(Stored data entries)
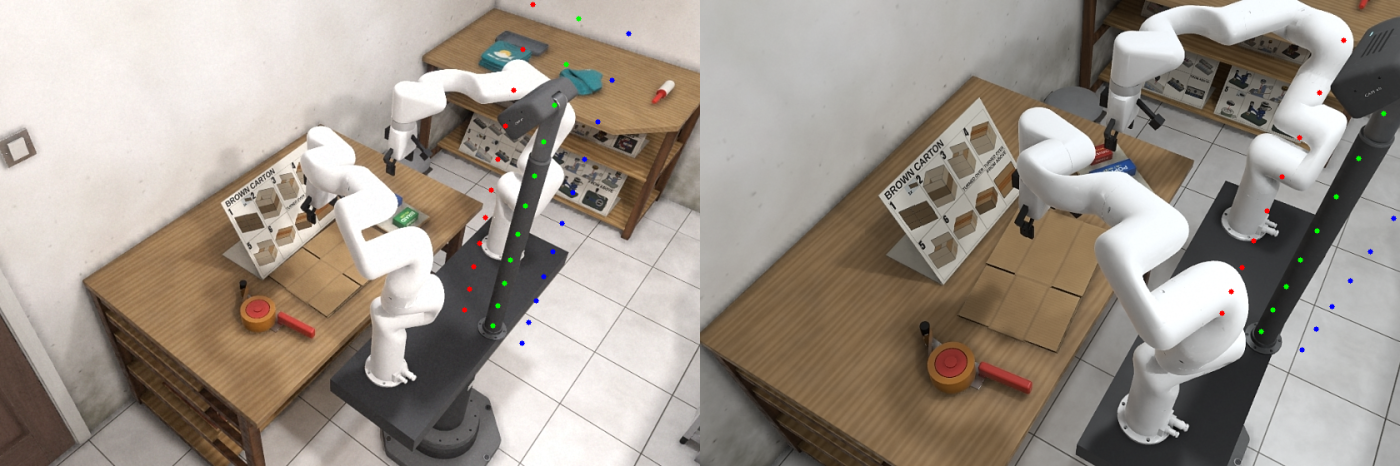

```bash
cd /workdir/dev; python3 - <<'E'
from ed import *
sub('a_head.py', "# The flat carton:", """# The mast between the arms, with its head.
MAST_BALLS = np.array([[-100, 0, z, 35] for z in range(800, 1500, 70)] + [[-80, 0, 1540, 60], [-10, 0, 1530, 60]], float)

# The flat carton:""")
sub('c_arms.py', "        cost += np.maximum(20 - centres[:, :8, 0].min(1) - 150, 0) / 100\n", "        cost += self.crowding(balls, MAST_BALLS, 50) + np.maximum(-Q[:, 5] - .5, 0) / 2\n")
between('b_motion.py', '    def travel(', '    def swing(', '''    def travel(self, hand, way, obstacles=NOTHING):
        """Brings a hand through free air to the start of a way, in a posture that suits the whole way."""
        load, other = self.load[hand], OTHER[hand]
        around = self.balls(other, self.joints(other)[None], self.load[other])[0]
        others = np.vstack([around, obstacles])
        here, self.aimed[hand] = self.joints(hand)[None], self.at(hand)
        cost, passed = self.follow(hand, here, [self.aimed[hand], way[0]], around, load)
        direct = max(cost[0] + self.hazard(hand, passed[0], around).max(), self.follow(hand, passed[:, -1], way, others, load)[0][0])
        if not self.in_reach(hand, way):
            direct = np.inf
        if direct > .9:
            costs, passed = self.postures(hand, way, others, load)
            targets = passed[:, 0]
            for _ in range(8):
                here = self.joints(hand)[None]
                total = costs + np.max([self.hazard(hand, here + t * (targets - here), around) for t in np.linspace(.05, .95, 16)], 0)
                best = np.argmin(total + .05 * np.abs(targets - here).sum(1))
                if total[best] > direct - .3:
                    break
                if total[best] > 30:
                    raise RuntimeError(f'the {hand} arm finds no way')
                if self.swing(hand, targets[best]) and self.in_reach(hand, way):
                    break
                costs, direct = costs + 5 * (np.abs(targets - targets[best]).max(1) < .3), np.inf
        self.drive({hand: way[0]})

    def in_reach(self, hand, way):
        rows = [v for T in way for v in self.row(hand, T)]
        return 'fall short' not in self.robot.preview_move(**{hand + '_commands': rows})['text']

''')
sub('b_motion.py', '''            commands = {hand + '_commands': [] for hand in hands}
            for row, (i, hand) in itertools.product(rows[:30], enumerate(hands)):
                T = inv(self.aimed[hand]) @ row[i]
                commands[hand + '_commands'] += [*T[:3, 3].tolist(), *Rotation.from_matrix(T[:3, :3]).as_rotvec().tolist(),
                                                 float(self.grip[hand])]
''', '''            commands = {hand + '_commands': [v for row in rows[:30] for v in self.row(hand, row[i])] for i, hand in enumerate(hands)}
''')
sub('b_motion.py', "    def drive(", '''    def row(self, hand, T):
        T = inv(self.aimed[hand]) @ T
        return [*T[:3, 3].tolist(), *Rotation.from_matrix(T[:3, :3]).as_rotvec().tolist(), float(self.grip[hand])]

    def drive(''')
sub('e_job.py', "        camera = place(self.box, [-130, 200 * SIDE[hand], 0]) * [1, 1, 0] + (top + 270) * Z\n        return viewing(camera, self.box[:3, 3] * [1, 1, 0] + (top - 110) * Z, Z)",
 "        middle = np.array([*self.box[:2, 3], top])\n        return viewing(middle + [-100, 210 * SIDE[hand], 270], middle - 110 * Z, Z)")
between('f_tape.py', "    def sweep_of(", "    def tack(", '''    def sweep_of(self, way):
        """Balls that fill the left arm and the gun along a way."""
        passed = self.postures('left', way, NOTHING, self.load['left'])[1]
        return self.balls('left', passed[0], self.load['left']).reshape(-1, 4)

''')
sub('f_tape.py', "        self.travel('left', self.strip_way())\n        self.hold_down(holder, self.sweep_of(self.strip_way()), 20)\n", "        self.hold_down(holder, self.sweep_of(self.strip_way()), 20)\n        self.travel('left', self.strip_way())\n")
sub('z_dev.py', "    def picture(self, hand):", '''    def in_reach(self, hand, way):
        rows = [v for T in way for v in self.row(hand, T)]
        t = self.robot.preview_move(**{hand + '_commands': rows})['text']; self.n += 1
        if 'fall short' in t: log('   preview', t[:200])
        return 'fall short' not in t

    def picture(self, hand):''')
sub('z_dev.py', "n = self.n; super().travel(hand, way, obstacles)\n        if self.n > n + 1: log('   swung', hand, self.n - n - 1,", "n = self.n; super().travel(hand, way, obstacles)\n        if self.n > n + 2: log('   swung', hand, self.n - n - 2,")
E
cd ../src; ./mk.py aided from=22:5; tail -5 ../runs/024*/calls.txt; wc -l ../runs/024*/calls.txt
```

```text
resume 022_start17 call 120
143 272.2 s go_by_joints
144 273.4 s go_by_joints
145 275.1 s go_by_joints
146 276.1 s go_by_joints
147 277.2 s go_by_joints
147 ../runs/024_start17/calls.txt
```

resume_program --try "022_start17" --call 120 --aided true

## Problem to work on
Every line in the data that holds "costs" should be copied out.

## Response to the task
            costs, passed = self.postures(hand, way, others, load)
                total = costs + np.max([self.hazard(hand, here + t * (targets - here), around) for t in np.linspace(.05, .95, 16)], 0)
                costs, direct = costs + 5 * (np.abs(targets - targets[best]).max(1) < .3), np.inf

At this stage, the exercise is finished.